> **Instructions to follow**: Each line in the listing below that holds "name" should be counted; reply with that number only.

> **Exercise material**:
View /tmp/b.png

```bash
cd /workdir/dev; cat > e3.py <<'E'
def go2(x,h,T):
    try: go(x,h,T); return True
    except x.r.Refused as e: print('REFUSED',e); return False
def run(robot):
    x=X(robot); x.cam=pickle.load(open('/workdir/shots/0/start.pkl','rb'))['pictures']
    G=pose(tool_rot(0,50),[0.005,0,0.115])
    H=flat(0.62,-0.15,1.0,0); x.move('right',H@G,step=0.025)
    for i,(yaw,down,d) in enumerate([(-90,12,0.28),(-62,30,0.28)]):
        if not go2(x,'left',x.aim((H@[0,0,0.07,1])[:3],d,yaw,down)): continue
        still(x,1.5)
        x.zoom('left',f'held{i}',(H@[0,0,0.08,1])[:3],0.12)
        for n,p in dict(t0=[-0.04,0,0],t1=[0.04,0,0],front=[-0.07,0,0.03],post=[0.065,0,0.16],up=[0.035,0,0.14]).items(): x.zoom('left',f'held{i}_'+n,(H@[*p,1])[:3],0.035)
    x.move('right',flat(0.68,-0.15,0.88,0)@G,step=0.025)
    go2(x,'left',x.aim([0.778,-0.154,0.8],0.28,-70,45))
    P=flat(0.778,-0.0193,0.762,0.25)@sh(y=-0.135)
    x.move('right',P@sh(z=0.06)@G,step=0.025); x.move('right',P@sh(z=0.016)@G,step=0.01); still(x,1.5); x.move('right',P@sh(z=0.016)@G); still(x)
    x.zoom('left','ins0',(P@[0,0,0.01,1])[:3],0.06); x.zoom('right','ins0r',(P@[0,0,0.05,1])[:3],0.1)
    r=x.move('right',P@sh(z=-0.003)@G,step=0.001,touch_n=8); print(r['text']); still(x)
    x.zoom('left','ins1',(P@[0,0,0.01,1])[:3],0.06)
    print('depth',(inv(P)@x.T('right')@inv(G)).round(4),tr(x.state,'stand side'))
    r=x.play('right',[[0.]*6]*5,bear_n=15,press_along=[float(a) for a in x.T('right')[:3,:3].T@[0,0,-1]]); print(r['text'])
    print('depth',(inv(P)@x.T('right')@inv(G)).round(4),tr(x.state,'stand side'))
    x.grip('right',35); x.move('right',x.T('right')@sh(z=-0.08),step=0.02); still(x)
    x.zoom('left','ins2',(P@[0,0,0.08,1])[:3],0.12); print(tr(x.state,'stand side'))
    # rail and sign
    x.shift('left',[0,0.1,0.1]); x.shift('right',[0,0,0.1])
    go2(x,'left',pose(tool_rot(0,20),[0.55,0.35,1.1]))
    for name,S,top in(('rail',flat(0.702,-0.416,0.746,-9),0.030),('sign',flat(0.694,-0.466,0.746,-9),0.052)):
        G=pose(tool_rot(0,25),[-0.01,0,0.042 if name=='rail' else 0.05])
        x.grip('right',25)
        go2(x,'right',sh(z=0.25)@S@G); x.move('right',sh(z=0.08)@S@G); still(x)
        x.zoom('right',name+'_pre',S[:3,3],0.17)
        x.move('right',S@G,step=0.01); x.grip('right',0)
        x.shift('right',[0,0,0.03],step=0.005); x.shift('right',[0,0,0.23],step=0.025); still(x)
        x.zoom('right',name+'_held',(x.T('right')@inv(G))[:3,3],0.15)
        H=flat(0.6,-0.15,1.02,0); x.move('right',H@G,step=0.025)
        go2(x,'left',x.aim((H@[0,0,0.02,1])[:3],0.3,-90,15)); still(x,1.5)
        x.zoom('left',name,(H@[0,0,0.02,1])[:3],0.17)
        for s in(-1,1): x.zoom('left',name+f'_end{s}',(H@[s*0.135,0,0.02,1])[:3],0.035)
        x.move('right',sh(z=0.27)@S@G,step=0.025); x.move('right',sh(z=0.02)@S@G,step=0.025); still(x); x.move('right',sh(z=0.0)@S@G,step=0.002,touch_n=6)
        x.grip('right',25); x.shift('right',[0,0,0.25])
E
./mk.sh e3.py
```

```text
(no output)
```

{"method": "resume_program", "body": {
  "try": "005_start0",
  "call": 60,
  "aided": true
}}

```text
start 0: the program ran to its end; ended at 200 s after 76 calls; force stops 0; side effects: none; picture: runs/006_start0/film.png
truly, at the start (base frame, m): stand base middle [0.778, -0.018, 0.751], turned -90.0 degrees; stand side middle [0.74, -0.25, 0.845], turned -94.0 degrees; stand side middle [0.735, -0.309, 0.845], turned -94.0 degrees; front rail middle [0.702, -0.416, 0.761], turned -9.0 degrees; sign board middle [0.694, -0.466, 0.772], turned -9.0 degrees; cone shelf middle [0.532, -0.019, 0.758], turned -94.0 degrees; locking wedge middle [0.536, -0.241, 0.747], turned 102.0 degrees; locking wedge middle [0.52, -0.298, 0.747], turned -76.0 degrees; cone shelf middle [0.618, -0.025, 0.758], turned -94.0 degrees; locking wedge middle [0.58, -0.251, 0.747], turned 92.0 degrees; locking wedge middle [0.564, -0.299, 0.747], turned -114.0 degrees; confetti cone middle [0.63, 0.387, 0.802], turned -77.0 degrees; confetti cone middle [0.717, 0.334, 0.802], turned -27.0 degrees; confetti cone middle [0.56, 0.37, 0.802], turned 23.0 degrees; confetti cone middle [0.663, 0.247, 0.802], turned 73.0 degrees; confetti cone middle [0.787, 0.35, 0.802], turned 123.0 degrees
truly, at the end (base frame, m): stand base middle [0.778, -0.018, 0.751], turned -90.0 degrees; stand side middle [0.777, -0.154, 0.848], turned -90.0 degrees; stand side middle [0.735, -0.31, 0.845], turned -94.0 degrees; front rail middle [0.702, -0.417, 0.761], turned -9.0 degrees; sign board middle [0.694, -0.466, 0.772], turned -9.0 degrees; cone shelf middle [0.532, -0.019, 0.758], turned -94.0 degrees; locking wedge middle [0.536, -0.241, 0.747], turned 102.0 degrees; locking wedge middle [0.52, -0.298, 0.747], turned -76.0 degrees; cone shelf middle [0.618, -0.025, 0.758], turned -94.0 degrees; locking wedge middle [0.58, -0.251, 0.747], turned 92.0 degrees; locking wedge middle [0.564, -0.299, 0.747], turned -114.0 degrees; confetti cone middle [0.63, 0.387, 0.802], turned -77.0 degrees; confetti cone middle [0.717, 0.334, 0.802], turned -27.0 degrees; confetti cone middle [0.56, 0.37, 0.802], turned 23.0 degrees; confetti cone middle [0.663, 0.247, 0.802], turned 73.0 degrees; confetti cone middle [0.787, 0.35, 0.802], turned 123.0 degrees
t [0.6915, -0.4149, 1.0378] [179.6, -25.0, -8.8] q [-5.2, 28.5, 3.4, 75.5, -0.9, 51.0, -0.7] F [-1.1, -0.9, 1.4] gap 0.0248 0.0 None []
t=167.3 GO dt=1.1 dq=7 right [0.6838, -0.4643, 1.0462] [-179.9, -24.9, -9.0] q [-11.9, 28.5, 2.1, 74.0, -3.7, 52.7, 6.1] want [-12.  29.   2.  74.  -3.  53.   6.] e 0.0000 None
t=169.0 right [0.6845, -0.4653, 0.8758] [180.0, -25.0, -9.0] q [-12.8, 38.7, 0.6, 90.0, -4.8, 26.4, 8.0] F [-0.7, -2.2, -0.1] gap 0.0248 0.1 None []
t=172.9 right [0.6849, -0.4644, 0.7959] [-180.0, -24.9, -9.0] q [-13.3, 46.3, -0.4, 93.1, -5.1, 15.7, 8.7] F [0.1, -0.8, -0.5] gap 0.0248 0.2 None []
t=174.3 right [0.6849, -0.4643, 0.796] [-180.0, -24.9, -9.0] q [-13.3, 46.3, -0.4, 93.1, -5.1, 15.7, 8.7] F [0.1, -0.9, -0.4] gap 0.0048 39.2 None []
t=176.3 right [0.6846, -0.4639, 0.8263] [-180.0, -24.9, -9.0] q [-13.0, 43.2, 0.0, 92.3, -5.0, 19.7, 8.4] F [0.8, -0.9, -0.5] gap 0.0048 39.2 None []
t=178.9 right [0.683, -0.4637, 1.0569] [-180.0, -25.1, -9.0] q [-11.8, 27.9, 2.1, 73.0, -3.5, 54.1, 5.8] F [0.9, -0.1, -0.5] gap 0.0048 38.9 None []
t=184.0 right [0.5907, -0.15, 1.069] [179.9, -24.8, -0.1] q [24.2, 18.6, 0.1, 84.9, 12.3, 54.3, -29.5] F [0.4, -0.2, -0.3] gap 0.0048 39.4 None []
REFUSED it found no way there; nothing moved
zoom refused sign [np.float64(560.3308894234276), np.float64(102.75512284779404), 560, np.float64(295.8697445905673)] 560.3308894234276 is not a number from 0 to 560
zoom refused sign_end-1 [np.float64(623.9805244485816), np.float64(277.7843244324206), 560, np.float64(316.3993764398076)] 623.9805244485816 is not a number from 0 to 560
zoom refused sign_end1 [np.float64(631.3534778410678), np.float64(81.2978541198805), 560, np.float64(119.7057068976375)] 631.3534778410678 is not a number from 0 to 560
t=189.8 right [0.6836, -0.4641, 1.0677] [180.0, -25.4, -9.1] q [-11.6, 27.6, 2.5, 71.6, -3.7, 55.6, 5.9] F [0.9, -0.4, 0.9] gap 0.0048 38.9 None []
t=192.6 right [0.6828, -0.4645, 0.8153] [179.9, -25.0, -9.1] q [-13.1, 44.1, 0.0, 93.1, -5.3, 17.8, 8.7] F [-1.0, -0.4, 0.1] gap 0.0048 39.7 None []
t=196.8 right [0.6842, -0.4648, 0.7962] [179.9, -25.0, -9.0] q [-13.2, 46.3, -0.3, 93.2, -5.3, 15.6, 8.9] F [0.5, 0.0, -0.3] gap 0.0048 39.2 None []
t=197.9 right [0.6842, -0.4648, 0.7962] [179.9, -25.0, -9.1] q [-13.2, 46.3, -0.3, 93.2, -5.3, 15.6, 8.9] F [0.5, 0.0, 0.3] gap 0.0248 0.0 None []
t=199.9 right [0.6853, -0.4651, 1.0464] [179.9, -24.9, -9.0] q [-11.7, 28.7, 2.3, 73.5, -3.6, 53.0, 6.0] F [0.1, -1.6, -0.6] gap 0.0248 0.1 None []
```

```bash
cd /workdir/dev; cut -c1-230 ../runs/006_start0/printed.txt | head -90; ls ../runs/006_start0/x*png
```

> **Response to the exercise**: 6